The Board of OHL México reaffirms its zero-tolerance principle against corruption

June 1, 2015

Last Friday, 29 May, the Board of Directors of OHL México held an extraordinary meeting on the latest events involving the company. In the significant event sent to the Mexican Stock Exchange, the Board declared its “total trust in the Company’s Executive Management, headed by the General Manager”, and highlighted that “it will at all times continue operating further to its zero-tolerance principle against corruption, as it has always done since it was incorporated”.

The Board adopted the resolutions reflected in the significant event, “in the belief that the content of the new recordings published are part of a campaign orchestrated to discredit the Company, as evidenced in the audits conducted until now, and as will be confirmed by those published in the future, both at the request of the Company and those completed by various public bodies”. In the Board’s opinion, the “campaign orchestrated against OHL México is totally groundless”.

SIGNIFICANT EVENT SENT TO THE MEXICAN STOCK EXCHANGE

Mexico City, 1 June 2015 – OHL México, S.A.B. de C.V. (“OHLMEX” or the “Company”) would like to hereby inform its investors that, as a result of recent events, the Board of Directors convened last Friday at an extraordinary meeting, called at the request of the Auditing Committee and endorsed by the other directors, to adopt the following resolutions, in the belief that the content of the new recordings published are part of a campaign orchestrated to discredit the Company, as evidenced in the audits conducted to date, and as will be corroborated by those published in the future, both at the Company’s request and those completed by various public bodies. The Board has agreed as follows:

1. Pursuant to the provisions of the Securities Market Act, to ratify that all executive tasks are entrusted to the General Manager, and that the Shareholders Meeting has not assigned any executive duties to the Board’s Chairman and Vice Chairman.

2. Further to the public statements made by the Magistrates involved in the litigation concerning the Company, who outright deny having received any kind of payment from the Company, and given that the processing of lawsuits has always been entrusted to top-rank external law firms, renowned in Mexico, the Board has decided to not dismiss the Legal Manager, but to recuse him from all judicial proceedings.
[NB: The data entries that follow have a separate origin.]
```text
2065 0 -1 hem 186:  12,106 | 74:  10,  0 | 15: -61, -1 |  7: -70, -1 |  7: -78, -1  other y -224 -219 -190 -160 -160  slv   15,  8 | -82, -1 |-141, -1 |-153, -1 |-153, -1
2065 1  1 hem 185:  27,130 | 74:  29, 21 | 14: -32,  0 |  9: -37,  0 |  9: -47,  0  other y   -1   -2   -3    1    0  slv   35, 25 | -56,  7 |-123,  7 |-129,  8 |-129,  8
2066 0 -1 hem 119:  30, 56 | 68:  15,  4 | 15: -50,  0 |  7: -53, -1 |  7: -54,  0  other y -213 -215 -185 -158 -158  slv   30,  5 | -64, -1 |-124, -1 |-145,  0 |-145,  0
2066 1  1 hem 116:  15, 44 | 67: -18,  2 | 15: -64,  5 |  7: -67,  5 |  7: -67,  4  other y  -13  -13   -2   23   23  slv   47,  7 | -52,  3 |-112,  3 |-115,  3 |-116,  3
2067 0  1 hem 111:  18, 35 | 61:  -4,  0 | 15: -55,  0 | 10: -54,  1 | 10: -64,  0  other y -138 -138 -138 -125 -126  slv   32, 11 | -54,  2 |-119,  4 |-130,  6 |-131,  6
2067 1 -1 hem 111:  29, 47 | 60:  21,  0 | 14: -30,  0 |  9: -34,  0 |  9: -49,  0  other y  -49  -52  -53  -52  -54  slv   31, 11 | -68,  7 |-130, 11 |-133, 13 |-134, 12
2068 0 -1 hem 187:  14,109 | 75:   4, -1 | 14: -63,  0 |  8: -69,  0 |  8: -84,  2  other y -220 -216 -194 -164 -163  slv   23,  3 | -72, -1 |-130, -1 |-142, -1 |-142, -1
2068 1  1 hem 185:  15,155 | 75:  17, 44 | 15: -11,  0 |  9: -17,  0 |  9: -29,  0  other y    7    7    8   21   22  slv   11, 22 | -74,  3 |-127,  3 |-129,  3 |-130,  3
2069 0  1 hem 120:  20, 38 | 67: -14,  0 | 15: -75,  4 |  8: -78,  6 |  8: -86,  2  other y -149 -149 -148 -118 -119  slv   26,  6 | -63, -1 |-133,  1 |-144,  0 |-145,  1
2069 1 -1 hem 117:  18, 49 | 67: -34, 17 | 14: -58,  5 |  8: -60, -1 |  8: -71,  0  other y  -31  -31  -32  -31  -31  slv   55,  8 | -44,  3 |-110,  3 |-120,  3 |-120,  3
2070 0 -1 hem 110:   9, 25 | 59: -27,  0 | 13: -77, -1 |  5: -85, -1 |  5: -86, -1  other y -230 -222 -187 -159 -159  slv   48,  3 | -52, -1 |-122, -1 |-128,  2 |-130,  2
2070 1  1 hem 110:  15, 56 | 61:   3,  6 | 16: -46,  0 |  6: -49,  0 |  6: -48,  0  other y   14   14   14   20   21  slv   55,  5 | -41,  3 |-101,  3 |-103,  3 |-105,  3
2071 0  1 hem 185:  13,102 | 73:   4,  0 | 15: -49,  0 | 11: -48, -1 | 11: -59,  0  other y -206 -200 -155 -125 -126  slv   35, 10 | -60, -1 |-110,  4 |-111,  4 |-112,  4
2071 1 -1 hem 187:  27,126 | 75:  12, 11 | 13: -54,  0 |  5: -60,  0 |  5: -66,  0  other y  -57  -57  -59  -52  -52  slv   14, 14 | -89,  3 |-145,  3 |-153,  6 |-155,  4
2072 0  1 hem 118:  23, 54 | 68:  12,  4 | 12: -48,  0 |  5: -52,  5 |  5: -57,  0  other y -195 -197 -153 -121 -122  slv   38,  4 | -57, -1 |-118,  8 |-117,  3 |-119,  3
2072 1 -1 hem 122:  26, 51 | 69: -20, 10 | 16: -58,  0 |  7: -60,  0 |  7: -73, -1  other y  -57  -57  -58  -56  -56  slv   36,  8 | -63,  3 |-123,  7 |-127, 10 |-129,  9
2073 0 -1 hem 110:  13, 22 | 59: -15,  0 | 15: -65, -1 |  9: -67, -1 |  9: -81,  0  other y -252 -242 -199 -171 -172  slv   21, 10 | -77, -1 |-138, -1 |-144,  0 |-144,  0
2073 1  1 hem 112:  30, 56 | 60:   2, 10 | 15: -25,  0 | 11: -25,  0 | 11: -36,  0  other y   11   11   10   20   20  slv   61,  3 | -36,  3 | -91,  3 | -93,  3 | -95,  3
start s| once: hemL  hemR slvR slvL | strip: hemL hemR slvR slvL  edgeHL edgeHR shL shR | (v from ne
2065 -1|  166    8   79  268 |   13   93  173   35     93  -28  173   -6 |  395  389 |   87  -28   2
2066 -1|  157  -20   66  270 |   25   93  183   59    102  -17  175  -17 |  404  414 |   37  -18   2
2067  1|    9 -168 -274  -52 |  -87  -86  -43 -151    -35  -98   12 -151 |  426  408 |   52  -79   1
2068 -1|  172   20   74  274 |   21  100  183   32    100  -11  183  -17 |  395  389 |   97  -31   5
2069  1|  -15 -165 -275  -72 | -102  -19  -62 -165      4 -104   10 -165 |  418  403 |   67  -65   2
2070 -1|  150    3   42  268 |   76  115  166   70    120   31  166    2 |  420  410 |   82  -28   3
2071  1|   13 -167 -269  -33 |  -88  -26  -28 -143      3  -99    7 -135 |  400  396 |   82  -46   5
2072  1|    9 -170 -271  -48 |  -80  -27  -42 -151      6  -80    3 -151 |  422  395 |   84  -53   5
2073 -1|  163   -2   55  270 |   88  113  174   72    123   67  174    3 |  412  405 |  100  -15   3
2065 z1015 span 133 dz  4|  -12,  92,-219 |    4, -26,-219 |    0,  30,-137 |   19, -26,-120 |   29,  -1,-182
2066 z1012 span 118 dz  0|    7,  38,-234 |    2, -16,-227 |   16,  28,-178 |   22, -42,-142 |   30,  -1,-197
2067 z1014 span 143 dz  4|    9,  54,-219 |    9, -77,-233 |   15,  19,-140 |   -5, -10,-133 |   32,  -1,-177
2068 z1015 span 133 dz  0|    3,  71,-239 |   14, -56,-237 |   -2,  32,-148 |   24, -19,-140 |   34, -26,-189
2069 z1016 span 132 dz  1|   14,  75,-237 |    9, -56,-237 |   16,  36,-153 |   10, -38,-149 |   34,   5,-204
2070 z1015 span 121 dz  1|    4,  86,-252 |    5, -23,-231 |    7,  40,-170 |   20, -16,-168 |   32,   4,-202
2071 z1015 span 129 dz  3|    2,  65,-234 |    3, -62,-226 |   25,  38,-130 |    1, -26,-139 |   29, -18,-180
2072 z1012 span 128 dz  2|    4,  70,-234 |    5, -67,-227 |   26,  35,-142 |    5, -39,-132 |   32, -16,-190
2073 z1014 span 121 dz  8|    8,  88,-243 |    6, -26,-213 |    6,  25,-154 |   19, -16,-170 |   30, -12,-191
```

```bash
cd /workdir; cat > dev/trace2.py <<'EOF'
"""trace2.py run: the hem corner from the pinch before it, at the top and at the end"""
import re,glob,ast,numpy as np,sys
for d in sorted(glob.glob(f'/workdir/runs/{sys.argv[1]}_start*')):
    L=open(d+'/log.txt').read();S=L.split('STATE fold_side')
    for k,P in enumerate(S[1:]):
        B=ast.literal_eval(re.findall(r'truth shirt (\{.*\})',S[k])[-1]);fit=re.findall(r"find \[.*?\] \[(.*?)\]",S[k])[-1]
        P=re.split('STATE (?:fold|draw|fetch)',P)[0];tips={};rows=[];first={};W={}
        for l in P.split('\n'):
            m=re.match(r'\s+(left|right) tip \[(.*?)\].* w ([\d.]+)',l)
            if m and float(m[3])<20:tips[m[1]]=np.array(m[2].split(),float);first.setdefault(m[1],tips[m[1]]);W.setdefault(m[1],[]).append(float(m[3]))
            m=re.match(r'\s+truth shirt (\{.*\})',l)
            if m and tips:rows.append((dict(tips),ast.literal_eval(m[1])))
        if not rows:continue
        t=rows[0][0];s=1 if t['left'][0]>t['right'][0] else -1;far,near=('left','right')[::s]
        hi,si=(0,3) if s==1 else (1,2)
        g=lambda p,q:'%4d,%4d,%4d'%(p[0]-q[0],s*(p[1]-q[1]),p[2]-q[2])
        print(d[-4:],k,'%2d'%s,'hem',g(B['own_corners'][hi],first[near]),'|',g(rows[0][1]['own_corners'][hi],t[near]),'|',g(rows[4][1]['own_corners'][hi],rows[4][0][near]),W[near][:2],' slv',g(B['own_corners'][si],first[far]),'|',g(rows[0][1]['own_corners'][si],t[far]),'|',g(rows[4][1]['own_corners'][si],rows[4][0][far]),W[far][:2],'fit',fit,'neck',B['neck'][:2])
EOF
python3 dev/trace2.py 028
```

3. Further to the foregoing and as reported by the Company’s General Manager, on the total absence of any kind of illegal payment, in order to ensure the maximum transparency and pursuant to the Company’s regular practice -in line with best corporate government practices, promoted by the Auditing Committee and fully endorsed by the rest of the Board- investigation proceedings have been filed by a lawfirm of renowned prestige in Mexico, in relation to the recent videorecording distributed.

The market will be accordingly informed of the outcome of these proceedings.

4. In relation to the other audits ordered by the Board of Directors at the request of the Auditing Committee, fully endorsed by its members, the Committee Chairman has announced that these audits are regularly progressing at adequate speed; the Company Management is collaborating in order to provide any information requested by the external auditing consultants.

5. The Board was informed by the General Manager that investigation and judicial proceedings have been filed against the authors of the campaign to discredit both the Company and its investors.

The Board took advantage of this new meeting to confirm amongst its investors that it holds total trust in the Company’s Executive Management, headed by the General Manager; it has declared that it will at all times continue to act further to its zero-tolerance principle against corruption, as it has been doing since it was incorporated.

The Board has also pointed out that, although to date the EY report, made public, has declared that OHL México has duly complied with all its agreements, legal and contractual obligations, should any ethical infringement be discovered on the part of any employee, the latter would be immediately dismissed pursuant to the zero-tolerance principle against corruption.

The Board is of the opinion that the campaign orchestrated against it is totally groundless.